1. Nature of activities and reporting entity Immunotec Inc. (the “Company” or “Immunotec”) is incorporated under the Canada Business Corporations Act. The address of the Company’s registered office is 300 Joseph-Carrier, VaudreuilDorion, Quebec, J7V 5V5. Headquartered near Montreal, Canada, Immunotec develops, manufactures, markets and sells research-driven nutritional products through direct-to-consumer sales channels mainly in Canada, the United States and Mexico. The Company subcontracts certain distribution logistics and manufacturing activities in the United States, Europe and Mexico to support its activities. Its common shares are listed on the TSX Venture Exchange under the symbol “IMM”. 2. Basis of preparation a)

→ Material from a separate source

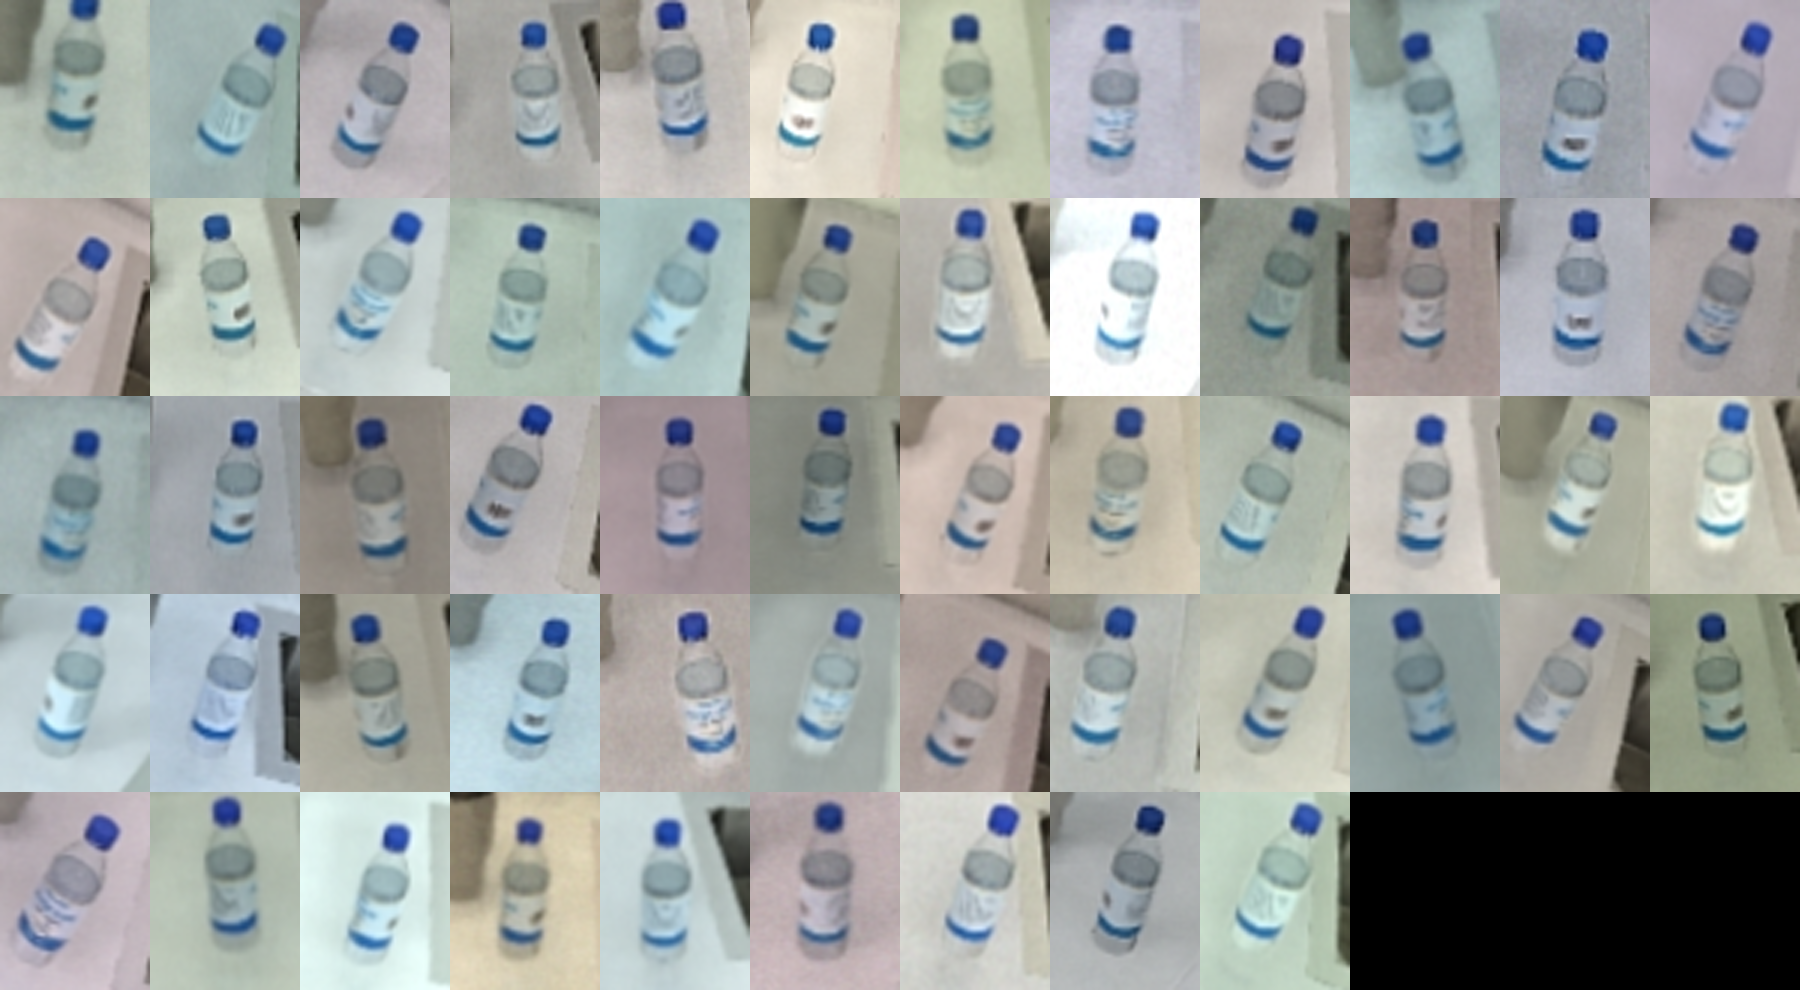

Accounting framework These unaudited condensed interim consolidated financial statements (“interim financial statements”) for the three-month periods ended January 31, 2016 and 2015 have been prepared in accordance with IAS 34, Interim financial reporting. Accordingly, certain information and footnote disclosure normally included in annual financial statements prepared in accordance with International Financial Reporting Standards (“IFRS”), as issued by the International Accounting Standards Board ("IASB"), have been omitted or condensed. These interim financial statements should therefore be read in conjunction with the annual consolidated financial statements for the year ended October 31, 2015, which have been prepared in accordance with IFRSs and which can be found, along with other information at www.sedar.com. These interim financial statements were approved for issue on March 29, 2016 by the Company’s Board of Directors.

b)

Accounting policies The accounting policies used in these interim financial statements are consistent with those applied by the Company in its October 31, 2015 audited consolidated financial statements, except for the following: IFRS 9, Financial instrument In July 2014, the IASB issued IFRS 9 final version – Financial Instruments: Recognition and measurement. IFRS 9 uses a single approach to determine whether a financial asset is measured at amortized cost or fair value, replacing the multiple rules in IAS 39. The approach in IFRS 9 is based on how an entity manages its financial instruments in the context of its business model and the contractual cash flow characteristics of the financial assets. Most of the requirements in IAS 39 for classification and measurement of financial liabilities were carried forward unchanged to IFRS 9. The new standard also requires a single impairment method to be used, replacing the multiple impairment methods in IAS 39. Requirements relating to hedge accounting representing a new hedge accounting model have also been added to IFRS 9. The new standard is effective for annual periods beginning on or after January 1, 2018. Early adoption is permitted. The Company is currently evaluating this standard and its impact on the consolidated financial statements.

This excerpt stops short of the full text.